Preeclampsia is estimated to impact 5–7 % of pregnancies worldwide [1] and is a major cause of complications for pregnant individuals and their infants [2], [3]. Due to the potentially severe and/or fatal sequelae of unrecognized preeclampsia, patients with signs or symptoms (s/s) suggestive of preeclampsia often warrant intensive monitoring. Evaluation and surveillance for suspected preeclampsia imposes a financial burden on the healthcare system [4], [5], and may impart emotional and financial stress on pregnant individuals and their family [6].

Preeclampsia diagnosis is based on evidence of common and non-specific indicators, including hypertension, proteinuria, new-onset cerebral or visual symptoms, impaired liver function, and/or laboratory abnormalities [7], [8], [9]. Diagnostic revisions for preeclampsia over the past decade have increased the reported prevalence of the disease [10]. The systemic symptoms included in the diagnostic criteria may also occur with comorbidities, e.g., hypertension, diabetes, renal disease, and obesity [11]. As the prevalence of these comorbidities is rising in parallel with preeclampsia [4], [12], [13], it is difficult to identify which patients with s/s of suspected preeclampsia will develop the disease based on existing criteria.

In previous studies, 15–26 % of patiens with gestational hypertension ultimately developed preeclampsia [14], [15], suggesting a role for regular blood pressure monitoring during pregnancy [16]. In general, the prevalence of the s/s of suspected preeclampsia, or the costs and outcomes among women with suspected disease who do not ultimately develop preeclampsia, is poorly described. Although preeclampsia diagnostic strategies incorporating angiogenic biomarkers have shown promise in international trials [17], [18], [19], [20], and are incorporated into the definition of preeclampsia in the latest International Society for the Study of Hypertension (ISSHP) guidelines [21], in the US a preeclampsia diagnosis relies on non-specific clinical criteria that contribute to difficulty in risk stratification.

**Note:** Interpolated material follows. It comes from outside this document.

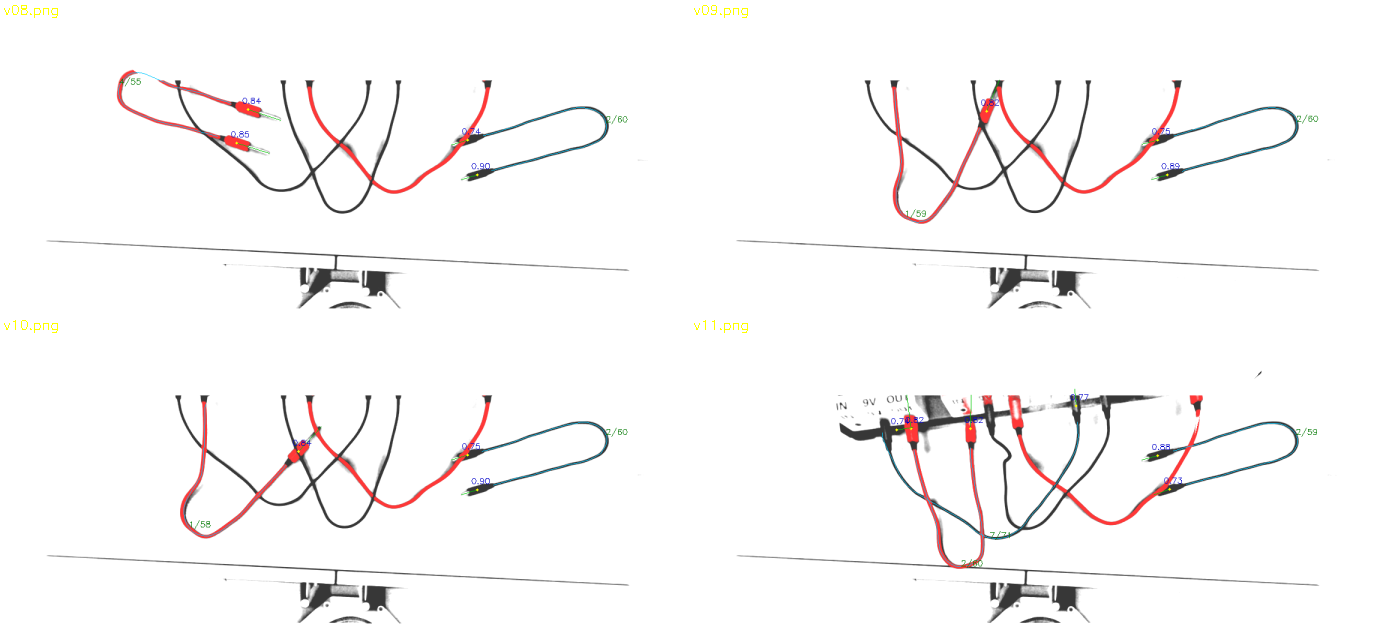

Our purpose was to investigate the prevalence, outcome, clinical characteristics, and healthcare costs of patients with s/s of suspected preeclampsia and/or a preeclampsia diagnosis versus those without s/s, or a diagnosis. Secondary objectives were to stratify findings by race, geographic location, and payer type to identify which patient groups might benefit most from improved preeclampsia risk assessments.